|First posted 3/17/2021.|
Writer(s): John Lennon, Paul McCartney (see lyrics here)
Released: July 19, 1965
First Charted: July 29, 1965
Peak: 13 US, 13 CB, 11 HR, 1 CL, 13 UK, 11 CN, 18 AU (Click for codes to singles charts.)
Sales (in millions): 1.0 US, 0.99 UK, 1.99 world (includes US + UK)
Airplay/Streaming (in millions): 2.0 radio, 114.4 video, -- streaming
Awards: (Click on award for more details).
About the Song:
This wasn’t just the title song for the Beatles’ second film; this “was John Lennon in the psychiatrist’s chair.” KL Writer Ian MacDonald called it “the first crack in the protective shell Lennon had abuilt around his emotions during the Beatles’ rise to fame.” WK As Lennon said in a 1980 Playboy interview, “The whole Beatles thing was just beyond comprehension.

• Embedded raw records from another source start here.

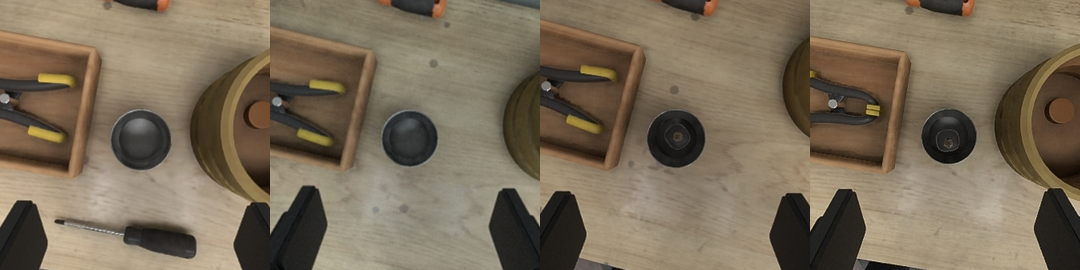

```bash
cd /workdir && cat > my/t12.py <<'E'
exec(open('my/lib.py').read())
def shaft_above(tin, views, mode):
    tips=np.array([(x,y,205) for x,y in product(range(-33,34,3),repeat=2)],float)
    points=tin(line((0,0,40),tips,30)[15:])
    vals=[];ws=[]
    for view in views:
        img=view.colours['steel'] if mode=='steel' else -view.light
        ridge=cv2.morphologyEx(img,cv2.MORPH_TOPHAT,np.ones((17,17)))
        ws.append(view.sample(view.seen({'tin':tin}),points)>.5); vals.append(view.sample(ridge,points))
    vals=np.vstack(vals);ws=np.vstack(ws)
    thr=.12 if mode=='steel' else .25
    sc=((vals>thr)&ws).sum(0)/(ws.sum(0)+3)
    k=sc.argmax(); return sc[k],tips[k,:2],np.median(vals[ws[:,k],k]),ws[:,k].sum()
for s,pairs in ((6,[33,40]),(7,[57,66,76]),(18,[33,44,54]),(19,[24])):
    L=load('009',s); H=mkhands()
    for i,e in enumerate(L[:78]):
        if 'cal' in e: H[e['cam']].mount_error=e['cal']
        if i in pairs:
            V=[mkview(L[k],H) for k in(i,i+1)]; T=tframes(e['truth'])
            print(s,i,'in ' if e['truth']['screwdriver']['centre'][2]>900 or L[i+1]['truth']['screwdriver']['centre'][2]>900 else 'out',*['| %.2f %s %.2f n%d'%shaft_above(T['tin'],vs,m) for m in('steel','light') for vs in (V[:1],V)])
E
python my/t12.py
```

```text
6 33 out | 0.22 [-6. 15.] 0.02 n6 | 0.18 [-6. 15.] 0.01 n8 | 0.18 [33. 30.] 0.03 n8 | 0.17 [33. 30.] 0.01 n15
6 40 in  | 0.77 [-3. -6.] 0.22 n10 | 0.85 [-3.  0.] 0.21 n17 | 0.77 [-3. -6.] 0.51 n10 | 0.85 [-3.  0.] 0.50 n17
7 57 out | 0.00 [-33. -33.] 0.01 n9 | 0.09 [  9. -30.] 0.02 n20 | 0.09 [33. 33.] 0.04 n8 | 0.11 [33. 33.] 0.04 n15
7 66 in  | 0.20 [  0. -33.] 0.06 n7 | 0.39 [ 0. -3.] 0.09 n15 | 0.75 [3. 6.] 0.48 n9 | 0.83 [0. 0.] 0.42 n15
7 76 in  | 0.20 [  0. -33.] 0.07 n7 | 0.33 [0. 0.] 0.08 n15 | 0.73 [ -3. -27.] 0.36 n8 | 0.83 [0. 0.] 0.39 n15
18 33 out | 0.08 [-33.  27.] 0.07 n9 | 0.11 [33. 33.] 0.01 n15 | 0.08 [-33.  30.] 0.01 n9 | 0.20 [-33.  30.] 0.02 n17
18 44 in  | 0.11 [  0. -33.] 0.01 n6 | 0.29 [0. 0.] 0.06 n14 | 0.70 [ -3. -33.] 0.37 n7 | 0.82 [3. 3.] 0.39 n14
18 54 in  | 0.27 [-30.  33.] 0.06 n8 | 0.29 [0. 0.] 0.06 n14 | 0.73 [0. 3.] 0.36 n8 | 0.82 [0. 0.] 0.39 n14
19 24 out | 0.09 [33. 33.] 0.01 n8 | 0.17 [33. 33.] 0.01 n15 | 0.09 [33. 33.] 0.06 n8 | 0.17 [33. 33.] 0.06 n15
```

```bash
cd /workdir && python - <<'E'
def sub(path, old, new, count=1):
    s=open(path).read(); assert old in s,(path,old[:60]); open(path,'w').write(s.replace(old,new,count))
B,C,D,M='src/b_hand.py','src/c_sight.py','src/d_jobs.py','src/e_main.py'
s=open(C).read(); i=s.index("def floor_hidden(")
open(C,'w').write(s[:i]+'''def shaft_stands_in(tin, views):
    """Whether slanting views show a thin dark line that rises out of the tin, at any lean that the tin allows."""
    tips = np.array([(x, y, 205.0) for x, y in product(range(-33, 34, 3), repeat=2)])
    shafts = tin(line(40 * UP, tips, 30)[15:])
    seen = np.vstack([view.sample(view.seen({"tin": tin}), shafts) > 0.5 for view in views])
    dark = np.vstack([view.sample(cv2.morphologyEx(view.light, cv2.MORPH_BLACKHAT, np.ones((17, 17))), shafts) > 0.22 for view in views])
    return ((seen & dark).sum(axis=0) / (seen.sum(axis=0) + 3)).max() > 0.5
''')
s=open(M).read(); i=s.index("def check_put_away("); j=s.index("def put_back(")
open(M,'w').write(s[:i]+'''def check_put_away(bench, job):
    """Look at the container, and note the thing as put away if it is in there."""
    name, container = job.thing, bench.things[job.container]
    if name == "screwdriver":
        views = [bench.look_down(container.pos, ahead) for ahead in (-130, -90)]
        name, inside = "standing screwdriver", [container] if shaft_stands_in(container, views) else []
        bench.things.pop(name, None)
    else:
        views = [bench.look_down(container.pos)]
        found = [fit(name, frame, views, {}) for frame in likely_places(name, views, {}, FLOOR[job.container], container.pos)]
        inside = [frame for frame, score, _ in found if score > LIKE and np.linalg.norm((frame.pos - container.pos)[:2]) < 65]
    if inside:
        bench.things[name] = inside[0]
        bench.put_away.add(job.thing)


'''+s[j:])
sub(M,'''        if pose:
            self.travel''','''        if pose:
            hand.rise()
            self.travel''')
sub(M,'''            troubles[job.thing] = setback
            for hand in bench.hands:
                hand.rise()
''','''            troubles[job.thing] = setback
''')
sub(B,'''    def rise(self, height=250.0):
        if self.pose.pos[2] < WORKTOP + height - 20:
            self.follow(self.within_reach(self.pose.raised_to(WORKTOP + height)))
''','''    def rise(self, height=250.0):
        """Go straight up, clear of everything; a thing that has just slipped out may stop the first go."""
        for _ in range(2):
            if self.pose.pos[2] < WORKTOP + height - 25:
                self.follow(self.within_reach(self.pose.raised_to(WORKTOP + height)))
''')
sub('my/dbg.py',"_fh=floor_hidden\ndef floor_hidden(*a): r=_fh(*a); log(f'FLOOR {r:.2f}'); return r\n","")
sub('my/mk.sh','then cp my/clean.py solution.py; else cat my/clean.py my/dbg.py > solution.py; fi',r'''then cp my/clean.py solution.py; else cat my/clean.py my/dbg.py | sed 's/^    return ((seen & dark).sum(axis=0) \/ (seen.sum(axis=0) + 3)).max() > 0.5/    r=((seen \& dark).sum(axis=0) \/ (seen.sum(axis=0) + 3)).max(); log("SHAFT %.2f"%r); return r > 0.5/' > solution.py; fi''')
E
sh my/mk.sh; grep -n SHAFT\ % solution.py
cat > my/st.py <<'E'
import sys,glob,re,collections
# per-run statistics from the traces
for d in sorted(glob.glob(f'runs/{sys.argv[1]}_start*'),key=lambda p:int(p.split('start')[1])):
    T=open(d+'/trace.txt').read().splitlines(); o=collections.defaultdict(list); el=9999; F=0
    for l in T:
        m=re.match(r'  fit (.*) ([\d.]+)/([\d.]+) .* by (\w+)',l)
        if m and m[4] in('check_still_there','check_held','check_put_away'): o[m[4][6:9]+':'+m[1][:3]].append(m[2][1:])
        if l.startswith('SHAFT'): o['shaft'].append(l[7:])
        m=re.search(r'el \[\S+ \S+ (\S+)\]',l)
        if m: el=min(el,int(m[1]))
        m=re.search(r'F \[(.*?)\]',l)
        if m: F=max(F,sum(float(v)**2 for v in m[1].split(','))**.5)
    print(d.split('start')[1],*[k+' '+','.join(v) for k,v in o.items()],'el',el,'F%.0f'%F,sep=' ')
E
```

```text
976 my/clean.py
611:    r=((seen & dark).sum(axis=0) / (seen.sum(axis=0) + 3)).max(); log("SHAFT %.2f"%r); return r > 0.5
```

I was subconsciously crying out for help.” WK “I didn’t realize it at the time; I just wrote the song because I was commissioned to write it for the movie.” KL
John Lennon and Paul McCartney had agreed at the onset of the Beatles to share writing credits on their compositions, but this was primarily by John. Paul did, however, provide the countermelody arrangement. WK Paul has also said he didn’t realize until years later that the song was actually John calling out for help. SF In a 1970 interview with Rolling Stone, Lennon said of this and “Strawberry Fields Forever” that “they were the ones I always considered my best songs. They were the ones I really wrote from experience and not projecting myself into a situation and writing a nice story about it.” BR1
trailer for the movie
However, he also said, “I don’t like the recording that much; we did it too fast trying to be commercial.” BR1 Critic Dave Marsh disagreed, saying, “’Help!’ isn’t a compromise; it’s bursting with vitality…[Lennon] sounds triumphant, because he’s found a group of kindred spirits who are offering the very spiritual assistance and emotional support for which he’s begging. Paul's echoing harmonies, Ringo's jaunty drums, the boom of George's guitar speak to the heart of Lennon's passion, and though they cannot cure the wound, at least they add a note of reassurance that he's not alone with his pain.” WK For an idea what the song could sound like slowed down, check out Tina Turner’s recording on her 1984 Private Dancer album.
The song was nominated for Grammys for Contemporary Rock & Roll Group Performance and Vocal Group Performance as well as an Ivor Novello Award. It didn’t win any of them, but was inducted in the Grammy Hall of Fame in 2008.